Douglas A. McIntyre is the co-founder, chief executive officer and editor in chief of 24/7 Wall St. and 24/7 Tempo. He has held these jobs since 2006.

McIntyre has written thousands of articles for 24/7 Wall St. He is an expert on corporate finance, the automotive industry, media companies and international finance. He has edited articles on national demographics, sports, personal income and travel.

His work has been quoted or mentioned in The New York Times, The Wall Street Journal, Los Angeles Times, The Washington Post, NBC News, Time, The New Yorker, HuffPost USA Today, Business Insider, Yahoo, AOL, MarketWatch, The Atlantic, Bloomberg, New York Post, Chicago Tribune, Forbes, The Guardian and many other major publications. McIntyre has been a guest on CNBC, the BBC and television and radio stations across the country.

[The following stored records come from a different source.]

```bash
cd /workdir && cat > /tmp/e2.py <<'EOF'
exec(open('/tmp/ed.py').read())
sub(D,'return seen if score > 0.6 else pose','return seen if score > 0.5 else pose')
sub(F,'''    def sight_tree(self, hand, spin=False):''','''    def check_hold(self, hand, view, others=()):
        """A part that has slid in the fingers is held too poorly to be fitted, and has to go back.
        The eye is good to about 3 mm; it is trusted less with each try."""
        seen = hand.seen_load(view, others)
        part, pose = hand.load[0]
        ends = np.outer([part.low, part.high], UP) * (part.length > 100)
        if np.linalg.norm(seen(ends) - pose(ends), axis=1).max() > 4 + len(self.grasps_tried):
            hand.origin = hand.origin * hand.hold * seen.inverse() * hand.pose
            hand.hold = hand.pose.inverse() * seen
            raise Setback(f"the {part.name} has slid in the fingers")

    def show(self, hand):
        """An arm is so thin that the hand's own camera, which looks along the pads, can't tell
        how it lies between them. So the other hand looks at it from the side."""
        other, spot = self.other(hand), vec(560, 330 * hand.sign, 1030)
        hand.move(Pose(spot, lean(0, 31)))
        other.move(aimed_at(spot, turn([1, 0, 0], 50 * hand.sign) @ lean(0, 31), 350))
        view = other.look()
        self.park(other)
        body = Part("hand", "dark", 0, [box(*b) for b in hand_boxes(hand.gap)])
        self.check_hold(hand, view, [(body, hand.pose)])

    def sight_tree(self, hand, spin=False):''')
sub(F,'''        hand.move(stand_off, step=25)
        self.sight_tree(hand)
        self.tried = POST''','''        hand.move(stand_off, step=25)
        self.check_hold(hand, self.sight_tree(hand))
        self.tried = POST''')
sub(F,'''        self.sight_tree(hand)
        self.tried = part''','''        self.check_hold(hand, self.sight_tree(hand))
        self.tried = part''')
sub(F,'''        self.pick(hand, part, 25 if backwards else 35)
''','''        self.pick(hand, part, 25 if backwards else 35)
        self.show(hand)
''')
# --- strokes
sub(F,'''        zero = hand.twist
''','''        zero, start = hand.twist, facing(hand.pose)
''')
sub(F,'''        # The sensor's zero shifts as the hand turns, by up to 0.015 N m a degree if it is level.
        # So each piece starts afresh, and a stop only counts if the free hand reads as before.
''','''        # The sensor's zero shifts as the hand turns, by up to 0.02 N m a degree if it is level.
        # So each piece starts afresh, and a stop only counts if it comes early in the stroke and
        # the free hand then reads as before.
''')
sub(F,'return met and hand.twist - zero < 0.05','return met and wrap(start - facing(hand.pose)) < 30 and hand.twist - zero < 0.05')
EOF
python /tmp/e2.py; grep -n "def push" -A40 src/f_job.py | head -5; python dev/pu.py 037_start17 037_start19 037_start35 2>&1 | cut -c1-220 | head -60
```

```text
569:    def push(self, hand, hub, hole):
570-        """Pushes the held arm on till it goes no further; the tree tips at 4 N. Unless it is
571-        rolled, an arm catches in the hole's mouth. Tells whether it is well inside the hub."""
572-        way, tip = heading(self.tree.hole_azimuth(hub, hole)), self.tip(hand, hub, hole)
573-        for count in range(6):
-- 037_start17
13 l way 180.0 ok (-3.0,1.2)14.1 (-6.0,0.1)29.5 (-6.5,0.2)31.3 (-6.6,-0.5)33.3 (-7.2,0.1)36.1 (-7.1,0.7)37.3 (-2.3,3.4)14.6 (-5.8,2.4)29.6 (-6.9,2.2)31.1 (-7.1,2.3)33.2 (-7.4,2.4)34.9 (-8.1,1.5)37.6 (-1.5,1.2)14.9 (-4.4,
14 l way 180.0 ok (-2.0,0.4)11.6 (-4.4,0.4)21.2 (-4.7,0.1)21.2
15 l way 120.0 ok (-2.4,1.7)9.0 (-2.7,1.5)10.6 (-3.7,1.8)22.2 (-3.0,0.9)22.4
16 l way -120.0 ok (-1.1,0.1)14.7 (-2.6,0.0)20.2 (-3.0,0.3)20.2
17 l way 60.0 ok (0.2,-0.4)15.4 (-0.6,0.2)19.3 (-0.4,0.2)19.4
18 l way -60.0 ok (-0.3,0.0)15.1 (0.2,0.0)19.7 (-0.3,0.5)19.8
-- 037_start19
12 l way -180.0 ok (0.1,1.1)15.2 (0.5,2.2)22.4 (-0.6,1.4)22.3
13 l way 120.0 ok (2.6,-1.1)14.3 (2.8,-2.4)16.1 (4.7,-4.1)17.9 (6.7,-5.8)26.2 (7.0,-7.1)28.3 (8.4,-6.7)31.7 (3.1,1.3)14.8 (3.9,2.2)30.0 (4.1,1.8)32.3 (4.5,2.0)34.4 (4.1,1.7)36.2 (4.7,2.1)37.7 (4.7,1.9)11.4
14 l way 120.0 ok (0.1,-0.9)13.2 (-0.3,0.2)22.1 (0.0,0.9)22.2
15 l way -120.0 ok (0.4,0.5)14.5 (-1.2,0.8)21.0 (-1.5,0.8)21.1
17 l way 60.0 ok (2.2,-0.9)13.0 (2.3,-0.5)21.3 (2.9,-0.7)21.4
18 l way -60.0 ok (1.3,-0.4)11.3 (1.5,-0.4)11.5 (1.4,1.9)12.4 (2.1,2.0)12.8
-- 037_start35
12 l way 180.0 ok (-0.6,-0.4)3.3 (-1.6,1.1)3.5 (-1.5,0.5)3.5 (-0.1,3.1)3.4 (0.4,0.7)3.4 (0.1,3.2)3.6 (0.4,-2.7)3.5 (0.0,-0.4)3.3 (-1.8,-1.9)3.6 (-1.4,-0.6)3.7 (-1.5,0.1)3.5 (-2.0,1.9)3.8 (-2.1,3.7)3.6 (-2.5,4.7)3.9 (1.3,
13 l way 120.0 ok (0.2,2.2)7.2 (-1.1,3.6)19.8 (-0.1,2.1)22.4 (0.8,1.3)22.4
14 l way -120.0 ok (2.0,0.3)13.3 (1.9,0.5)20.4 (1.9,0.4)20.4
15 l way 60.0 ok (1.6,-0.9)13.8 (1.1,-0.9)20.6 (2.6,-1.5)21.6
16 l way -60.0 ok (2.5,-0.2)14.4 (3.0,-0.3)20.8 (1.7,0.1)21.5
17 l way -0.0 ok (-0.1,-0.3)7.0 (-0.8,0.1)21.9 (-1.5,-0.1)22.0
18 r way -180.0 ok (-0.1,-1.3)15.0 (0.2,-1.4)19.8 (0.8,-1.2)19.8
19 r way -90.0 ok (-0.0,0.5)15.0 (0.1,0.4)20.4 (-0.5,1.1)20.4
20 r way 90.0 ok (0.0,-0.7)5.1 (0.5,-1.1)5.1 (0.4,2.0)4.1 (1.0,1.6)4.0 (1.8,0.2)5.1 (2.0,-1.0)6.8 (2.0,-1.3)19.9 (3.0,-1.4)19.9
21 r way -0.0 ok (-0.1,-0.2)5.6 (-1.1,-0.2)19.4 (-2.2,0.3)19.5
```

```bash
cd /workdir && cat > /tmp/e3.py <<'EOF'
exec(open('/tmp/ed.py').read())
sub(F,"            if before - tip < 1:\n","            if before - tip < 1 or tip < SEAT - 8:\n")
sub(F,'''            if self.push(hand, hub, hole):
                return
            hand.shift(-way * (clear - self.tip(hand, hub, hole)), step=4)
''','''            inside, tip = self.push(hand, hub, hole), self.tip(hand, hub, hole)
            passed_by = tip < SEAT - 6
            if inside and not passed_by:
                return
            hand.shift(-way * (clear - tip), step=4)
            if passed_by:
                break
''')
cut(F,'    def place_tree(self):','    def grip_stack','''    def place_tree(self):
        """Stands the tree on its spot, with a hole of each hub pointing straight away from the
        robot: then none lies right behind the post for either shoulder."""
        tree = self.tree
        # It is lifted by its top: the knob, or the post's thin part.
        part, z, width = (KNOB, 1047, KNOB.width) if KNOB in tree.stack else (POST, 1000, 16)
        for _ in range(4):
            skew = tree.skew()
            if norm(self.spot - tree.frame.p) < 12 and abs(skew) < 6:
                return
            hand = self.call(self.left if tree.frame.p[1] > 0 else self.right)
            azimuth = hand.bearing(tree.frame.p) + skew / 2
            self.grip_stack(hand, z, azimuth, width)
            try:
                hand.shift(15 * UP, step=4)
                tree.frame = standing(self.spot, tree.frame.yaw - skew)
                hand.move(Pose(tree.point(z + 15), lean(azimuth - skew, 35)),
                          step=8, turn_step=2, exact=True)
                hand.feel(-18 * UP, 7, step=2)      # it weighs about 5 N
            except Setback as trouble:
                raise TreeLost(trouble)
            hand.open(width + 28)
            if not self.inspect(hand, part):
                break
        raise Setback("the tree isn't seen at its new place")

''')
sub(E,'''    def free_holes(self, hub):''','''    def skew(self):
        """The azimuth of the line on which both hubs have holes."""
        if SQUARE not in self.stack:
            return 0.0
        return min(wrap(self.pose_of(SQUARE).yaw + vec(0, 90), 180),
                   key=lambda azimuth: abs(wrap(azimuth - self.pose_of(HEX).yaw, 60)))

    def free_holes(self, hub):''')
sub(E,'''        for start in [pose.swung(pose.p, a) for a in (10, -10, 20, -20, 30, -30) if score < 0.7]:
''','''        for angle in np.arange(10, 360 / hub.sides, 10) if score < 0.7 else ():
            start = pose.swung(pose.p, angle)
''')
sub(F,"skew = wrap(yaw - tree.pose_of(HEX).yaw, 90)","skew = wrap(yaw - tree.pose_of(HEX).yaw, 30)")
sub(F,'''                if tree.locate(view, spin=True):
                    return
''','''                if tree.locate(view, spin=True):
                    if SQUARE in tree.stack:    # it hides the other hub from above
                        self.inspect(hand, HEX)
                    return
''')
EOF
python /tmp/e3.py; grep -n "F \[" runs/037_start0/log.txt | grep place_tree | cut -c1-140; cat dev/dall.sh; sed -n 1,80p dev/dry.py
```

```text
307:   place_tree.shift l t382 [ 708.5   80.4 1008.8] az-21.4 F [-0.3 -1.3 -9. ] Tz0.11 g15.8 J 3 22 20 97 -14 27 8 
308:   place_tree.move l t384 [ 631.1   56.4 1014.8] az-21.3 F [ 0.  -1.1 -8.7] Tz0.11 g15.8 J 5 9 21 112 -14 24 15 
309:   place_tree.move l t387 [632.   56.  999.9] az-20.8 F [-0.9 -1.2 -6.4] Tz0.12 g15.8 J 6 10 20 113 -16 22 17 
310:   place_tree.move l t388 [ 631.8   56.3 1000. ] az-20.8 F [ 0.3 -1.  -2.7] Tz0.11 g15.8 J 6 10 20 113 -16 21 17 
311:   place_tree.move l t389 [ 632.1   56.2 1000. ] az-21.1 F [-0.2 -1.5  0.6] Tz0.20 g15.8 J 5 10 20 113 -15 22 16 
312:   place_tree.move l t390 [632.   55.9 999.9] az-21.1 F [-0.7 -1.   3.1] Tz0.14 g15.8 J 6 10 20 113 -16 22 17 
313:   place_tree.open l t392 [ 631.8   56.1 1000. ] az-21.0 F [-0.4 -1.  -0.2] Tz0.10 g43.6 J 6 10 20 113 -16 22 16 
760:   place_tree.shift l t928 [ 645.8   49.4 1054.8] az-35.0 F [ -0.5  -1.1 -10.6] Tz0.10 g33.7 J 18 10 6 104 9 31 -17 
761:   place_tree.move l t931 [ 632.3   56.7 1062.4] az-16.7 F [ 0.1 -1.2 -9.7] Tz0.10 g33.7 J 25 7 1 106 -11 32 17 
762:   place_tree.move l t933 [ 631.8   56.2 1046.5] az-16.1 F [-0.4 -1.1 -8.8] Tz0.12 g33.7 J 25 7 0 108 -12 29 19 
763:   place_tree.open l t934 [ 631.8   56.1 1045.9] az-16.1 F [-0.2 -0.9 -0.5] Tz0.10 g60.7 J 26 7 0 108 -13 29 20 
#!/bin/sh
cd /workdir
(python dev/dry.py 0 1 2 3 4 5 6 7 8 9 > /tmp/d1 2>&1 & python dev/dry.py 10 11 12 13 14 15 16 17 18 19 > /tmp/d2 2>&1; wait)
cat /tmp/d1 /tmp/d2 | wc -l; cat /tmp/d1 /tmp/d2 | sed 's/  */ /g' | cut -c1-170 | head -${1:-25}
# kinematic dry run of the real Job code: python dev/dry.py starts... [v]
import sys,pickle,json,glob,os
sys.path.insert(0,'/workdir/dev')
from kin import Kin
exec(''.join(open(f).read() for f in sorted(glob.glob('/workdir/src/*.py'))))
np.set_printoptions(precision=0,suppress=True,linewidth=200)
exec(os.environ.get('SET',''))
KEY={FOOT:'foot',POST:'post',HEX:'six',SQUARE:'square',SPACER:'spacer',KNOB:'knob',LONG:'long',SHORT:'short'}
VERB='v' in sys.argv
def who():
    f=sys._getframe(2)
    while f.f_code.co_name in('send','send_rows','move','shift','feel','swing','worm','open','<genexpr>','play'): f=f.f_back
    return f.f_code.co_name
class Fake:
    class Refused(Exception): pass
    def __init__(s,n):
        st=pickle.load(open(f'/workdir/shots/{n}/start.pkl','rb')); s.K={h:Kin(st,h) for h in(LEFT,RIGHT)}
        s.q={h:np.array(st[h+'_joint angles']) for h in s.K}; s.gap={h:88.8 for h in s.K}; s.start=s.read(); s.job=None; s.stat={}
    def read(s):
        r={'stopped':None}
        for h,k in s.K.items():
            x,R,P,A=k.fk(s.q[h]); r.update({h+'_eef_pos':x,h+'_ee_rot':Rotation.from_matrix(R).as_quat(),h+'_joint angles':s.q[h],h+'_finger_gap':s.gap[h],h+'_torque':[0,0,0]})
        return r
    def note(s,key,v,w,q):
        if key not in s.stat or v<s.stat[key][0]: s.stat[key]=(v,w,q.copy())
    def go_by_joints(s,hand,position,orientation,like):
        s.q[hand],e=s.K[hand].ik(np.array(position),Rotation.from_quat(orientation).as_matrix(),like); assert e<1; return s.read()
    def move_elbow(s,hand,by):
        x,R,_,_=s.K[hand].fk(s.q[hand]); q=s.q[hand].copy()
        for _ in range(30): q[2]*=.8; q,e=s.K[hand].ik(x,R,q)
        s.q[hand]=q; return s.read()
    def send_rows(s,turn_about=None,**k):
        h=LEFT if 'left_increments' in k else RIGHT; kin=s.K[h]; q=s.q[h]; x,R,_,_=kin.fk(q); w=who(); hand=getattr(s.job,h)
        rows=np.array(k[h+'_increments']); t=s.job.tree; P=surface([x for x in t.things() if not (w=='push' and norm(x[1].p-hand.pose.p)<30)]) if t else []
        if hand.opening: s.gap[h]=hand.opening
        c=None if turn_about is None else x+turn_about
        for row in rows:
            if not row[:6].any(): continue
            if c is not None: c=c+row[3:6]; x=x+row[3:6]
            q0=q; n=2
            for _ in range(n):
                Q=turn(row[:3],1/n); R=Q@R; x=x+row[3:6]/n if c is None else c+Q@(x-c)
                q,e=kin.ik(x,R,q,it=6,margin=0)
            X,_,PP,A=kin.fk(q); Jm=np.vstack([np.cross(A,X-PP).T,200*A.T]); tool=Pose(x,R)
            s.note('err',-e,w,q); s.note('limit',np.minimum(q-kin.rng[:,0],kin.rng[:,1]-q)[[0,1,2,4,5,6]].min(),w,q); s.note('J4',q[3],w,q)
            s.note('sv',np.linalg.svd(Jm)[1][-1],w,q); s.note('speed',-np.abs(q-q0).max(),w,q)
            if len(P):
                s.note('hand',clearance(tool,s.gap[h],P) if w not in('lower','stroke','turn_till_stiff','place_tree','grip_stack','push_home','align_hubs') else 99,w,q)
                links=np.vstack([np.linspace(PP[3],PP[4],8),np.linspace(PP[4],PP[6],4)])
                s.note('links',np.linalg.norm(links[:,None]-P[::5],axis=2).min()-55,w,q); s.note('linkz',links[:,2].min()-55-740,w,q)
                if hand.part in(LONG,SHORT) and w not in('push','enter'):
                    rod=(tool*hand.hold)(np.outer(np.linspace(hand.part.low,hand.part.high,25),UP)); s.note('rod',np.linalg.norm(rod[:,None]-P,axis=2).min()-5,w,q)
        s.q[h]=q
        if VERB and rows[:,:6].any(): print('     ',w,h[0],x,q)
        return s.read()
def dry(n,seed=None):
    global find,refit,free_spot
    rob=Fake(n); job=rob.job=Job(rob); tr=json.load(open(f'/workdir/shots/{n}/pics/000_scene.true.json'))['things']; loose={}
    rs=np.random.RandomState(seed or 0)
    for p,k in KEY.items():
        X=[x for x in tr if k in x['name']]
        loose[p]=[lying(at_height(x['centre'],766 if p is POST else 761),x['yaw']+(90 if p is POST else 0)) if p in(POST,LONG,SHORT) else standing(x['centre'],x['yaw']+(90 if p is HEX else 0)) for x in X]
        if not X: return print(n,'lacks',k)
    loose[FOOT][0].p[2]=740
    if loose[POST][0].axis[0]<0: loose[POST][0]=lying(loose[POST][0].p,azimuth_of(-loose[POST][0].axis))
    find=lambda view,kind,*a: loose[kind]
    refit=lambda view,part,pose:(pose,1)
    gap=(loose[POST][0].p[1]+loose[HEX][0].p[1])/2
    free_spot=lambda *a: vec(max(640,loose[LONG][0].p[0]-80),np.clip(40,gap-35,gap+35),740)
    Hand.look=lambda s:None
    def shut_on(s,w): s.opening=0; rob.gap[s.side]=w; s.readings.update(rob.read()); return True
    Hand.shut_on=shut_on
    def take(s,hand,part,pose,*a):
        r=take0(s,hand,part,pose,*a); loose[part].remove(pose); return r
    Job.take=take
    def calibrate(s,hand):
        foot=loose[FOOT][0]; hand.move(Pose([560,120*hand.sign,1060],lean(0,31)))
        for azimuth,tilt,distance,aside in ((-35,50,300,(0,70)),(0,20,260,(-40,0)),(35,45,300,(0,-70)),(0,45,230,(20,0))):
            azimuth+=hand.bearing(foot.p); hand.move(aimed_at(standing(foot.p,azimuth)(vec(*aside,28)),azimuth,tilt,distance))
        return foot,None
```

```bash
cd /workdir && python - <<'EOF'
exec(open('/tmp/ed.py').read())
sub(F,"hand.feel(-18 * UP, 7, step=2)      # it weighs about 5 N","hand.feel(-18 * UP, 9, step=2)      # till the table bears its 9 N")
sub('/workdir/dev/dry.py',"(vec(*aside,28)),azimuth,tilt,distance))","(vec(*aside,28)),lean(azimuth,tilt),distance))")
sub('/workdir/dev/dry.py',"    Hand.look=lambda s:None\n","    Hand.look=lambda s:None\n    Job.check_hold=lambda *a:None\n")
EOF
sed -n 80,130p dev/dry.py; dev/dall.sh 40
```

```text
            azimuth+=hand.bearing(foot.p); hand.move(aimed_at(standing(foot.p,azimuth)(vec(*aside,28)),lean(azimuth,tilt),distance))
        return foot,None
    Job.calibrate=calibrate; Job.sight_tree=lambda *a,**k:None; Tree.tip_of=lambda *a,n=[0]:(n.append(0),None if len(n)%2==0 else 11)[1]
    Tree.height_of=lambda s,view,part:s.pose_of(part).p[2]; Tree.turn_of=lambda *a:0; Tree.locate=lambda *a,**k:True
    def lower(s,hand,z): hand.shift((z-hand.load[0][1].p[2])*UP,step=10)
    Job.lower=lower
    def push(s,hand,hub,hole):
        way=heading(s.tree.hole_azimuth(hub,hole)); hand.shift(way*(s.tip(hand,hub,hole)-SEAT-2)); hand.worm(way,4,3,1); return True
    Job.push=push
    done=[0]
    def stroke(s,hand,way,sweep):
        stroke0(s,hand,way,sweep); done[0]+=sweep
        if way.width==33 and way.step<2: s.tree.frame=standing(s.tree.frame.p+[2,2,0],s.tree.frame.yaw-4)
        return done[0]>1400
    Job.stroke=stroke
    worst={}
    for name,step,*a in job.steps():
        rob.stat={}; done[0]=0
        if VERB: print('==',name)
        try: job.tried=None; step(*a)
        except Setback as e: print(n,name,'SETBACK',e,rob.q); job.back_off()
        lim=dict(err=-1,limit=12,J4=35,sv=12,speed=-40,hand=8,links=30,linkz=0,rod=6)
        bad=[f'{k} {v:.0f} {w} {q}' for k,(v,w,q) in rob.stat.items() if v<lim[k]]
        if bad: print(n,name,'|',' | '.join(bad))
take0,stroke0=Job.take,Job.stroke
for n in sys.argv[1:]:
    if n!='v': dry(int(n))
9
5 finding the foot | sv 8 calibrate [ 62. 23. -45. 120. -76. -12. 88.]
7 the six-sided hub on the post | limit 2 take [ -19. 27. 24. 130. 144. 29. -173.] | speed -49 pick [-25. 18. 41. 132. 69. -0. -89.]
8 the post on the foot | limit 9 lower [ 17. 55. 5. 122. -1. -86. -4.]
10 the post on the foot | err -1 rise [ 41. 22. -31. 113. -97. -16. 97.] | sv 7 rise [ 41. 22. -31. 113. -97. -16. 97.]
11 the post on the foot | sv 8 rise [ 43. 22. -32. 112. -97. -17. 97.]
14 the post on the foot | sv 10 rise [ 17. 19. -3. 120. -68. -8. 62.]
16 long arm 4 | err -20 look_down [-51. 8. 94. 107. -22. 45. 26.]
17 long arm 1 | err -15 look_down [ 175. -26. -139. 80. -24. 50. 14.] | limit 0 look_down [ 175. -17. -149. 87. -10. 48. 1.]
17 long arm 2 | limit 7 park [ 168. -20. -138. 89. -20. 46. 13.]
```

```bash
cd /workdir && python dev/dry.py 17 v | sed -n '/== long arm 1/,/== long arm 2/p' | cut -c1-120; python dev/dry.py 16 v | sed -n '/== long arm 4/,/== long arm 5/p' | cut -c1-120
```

A magna cum laude graduate of Harvard College, McIntyre also was president of The Harvard Advocate. Founded in 1866, the Advocate is the oldest college publication in the United States.

TheStreet.com, Comps.com and Edgar Online are some of the public companies for which McIntyre served on the board of directors. He was a Vicinity Corporation board member when the company was sold to Microsoft in 2002. He served on the audit committees of some of these companies.

McIntyre has been the CEO of FutureSource, a provider of trading terminals and news to commodities and futures traders. He was president of Switchboard, the online phone directory company. He served as chairman and CEO of On2 Technologies, the video compression company that provided video compression software for Adobe’s Flash. Google bought On2 in 2009.